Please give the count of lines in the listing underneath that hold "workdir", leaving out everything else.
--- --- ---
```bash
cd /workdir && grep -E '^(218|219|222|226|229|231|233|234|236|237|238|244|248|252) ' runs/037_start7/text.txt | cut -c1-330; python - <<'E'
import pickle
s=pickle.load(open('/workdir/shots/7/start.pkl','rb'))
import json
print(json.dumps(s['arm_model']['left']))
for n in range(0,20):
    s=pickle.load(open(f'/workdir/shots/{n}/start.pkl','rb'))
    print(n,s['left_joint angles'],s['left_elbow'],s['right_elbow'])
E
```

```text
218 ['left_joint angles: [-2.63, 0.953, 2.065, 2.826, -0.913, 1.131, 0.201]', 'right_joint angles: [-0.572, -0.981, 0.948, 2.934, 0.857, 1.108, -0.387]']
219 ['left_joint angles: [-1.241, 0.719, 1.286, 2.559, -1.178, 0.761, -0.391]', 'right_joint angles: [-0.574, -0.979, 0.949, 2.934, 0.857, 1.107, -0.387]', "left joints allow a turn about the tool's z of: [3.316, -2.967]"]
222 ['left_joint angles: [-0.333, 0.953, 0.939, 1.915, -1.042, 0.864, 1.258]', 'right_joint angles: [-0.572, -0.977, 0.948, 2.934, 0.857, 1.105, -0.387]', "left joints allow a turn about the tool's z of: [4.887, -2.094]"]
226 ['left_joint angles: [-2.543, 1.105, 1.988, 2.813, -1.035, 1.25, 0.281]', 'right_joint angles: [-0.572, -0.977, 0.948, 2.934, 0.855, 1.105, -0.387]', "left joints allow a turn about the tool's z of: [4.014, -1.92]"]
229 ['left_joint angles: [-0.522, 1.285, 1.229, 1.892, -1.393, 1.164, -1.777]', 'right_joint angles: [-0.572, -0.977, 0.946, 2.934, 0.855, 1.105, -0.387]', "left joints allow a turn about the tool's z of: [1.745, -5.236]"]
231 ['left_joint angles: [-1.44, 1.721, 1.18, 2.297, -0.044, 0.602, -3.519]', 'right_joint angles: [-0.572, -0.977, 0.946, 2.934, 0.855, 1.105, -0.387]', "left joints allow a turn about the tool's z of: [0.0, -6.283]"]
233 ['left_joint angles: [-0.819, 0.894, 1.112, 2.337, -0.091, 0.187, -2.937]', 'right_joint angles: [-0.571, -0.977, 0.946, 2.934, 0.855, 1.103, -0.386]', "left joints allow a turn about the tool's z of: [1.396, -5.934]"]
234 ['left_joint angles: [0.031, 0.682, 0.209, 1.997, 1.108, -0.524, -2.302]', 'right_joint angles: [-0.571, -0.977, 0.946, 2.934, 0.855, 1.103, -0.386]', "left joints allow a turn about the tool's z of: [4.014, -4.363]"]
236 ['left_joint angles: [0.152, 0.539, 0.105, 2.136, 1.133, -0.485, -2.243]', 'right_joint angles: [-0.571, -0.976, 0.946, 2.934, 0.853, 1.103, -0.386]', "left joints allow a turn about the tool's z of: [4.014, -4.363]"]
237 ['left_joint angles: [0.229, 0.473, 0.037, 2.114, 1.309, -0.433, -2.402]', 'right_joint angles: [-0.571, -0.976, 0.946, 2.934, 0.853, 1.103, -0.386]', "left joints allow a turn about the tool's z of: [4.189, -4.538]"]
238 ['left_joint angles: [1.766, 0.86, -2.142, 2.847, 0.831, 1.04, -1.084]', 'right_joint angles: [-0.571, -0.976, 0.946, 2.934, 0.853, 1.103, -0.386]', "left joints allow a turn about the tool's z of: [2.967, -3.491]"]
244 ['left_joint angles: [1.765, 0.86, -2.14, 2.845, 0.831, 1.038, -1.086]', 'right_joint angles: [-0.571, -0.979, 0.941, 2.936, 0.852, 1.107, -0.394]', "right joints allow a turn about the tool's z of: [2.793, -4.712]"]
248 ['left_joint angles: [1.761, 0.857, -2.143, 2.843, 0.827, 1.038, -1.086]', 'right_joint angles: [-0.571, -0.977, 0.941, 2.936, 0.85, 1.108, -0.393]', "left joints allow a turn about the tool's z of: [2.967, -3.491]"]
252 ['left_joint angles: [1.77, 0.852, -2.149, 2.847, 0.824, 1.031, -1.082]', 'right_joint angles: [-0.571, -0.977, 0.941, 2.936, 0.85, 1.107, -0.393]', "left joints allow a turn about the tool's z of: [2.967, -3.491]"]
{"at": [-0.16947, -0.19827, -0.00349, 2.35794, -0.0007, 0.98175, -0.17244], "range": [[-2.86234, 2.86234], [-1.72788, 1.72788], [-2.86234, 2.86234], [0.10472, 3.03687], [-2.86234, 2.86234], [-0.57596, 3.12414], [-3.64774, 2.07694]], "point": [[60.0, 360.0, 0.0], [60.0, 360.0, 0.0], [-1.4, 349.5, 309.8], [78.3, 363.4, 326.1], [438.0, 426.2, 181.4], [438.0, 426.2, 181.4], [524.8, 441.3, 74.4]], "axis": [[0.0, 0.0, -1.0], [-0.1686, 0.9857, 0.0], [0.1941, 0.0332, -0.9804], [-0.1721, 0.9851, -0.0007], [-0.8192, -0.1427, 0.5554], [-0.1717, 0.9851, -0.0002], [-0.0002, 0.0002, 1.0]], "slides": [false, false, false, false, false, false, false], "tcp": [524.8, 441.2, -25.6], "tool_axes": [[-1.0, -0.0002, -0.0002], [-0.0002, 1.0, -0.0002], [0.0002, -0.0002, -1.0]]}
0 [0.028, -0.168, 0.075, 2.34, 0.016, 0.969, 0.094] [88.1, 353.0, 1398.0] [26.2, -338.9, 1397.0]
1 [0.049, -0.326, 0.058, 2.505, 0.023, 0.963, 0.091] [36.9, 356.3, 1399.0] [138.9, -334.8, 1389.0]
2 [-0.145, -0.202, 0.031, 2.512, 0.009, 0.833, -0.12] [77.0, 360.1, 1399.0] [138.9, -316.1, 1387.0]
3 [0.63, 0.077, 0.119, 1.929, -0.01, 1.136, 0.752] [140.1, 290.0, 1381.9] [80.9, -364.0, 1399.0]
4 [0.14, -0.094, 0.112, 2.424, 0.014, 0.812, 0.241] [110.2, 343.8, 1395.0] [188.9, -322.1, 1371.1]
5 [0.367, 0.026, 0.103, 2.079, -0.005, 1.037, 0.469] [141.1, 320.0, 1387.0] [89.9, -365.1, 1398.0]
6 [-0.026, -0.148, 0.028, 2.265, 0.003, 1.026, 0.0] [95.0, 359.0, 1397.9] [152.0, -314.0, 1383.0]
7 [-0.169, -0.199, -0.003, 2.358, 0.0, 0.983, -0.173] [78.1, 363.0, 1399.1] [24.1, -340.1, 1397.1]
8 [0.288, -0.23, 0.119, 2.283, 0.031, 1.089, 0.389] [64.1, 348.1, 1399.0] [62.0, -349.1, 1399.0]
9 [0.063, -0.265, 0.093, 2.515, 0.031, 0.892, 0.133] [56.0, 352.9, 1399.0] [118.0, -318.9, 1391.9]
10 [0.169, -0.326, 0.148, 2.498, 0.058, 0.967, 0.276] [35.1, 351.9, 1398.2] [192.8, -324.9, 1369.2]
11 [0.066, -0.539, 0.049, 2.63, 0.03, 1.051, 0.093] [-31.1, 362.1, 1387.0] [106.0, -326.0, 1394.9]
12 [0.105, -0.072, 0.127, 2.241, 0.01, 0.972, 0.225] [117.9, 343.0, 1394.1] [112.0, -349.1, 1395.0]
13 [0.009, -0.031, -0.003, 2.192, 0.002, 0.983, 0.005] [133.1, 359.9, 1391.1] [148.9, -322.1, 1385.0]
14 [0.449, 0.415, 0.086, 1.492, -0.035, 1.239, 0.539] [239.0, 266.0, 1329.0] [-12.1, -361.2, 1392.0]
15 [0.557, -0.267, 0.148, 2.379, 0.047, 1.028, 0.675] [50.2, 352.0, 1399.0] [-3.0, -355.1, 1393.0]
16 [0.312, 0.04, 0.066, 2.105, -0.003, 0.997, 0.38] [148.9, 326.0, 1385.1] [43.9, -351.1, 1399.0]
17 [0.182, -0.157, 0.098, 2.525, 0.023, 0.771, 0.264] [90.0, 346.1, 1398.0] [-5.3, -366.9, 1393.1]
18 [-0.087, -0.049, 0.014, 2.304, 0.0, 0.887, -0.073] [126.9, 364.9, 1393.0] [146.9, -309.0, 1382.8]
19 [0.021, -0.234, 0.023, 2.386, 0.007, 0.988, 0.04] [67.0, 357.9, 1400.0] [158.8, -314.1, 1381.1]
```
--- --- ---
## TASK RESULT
3